The series was largely based on the mysterious illness of the week patients and yet we see little actual investigation or an interesting patient in the last episode.

It was largely based on the patients for the first few seasons, but the patients have been afterthoughts for years now, the medical stuff just a formulaic backdrop for stories that have long been mainly about the main characters' soap opera. They even lampshaded that in House's flashbacks here, where the differential was just people saying "Blah blah blah" and House explaining, "Nobody cares about that stuff."
 
Something interesting just occurred to me. The lingering question is what will House do after Wilson dies? One option is suicide, but I believe the argument of this episode was House considering suicide and turning away from it. I don't think House would do it.

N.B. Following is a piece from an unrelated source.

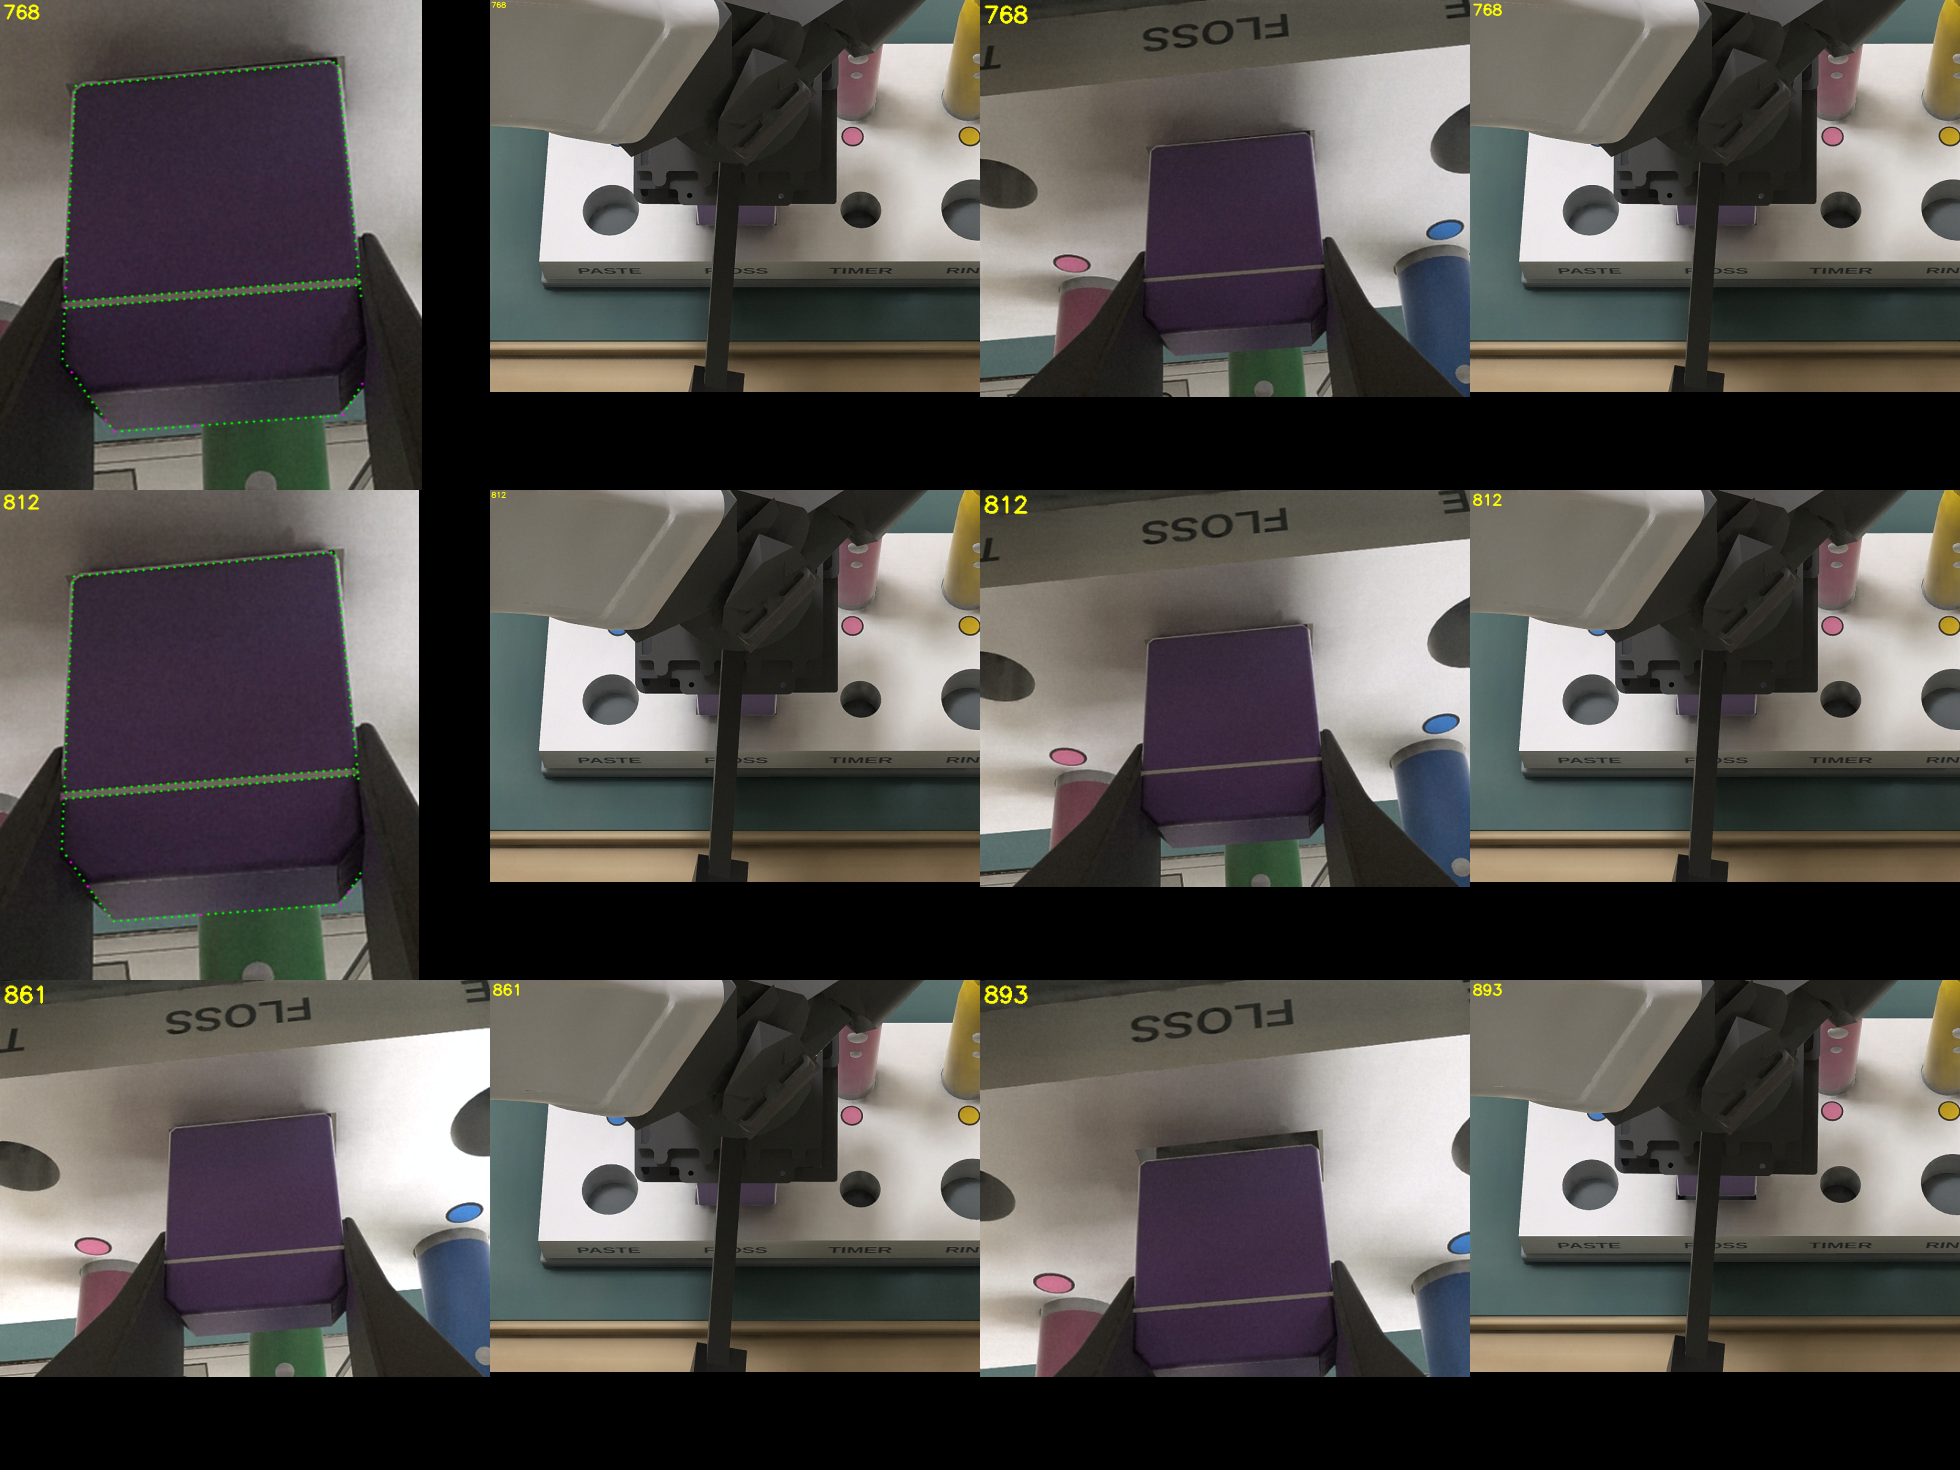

For an answer to House's future, I think back to something from an earlier episode. Someone once asked House why he became a doctor, and House described a childhood memory of a hospital where all the doctors ran to the janitor asking him for the solution to their medical problem. How could that kind of situation ever happen? Well, we were just given an answer.

With his "death", House's options will be limited. As a person with no identity, he'll be left with the same job prospects that illegal aliens have - one of the more prominent being janitorial work. It's not hard to believe House would be attracted to working in a hospital ; and after throwing out a few suggestions that solve cases, House will be the janitor that all the doctors run to for help. It's almost poetic; House could end up truly being what supposedly attracted him to medicine.